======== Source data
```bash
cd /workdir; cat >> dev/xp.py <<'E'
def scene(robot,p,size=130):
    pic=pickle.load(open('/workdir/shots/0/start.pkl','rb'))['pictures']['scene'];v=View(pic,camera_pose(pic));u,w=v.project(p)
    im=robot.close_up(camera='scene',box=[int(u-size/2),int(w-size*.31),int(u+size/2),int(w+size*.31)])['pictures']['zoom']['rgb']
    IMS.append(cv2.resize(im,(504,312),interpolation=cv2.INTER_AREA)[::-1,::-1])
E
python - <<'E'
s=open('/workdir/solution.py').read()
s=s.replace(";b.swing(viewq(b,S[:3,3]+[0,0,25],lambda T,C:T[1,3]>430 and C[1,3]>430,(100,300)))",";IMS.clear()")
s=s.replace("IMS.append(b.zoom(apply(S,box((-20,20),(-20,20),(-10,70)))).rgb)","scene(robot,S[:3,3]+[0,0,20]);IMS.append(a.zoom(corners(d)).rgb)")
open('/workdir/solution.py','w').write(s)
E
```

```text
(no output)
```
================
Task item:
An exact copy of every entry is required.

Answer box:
```bash
cd /workdir; cat >> dev/xp.py <<'E'
def scene(robot,p,size=130):
    pic=pickle.load(open('/workdir/shots/0/start.pkl','rb'))['pictures']['scene'];v=View(pic,camera_pose(pic));u,w=v.project(p)
    im=robot.close_up(camera='scene',box=[int(u-size/2),int(w-size*.31),int(u+size/2),int(w+size*.31)])['pictures']['zoom']['rgb']
    IMS.append(cv2.resize(im,(504,312),interpolation=cv2.INTER_AREA)[::-1,::-1])
E
python - <<'E'
s=open('/workdir/solution.py').read()
s=s.replace(";b.swing(viewq(b,S[:3,3]+[0,0,25],lambda T,C:T[1,3]>430 and C[1,3]>430,(100,300)))",";IMS.clear()")
s=s.replace("IMS.append(b.zoom(apply(S,box((-20,20),(-20,20),(-10,70)))).rgb)","scene(robot,S[:3,3]+[0,0,20]);IMS.append(a.zoom(corners(d)).rgb)")
open('/workdir/solution.py','w').write(s)
E
```

```text
(no output)
```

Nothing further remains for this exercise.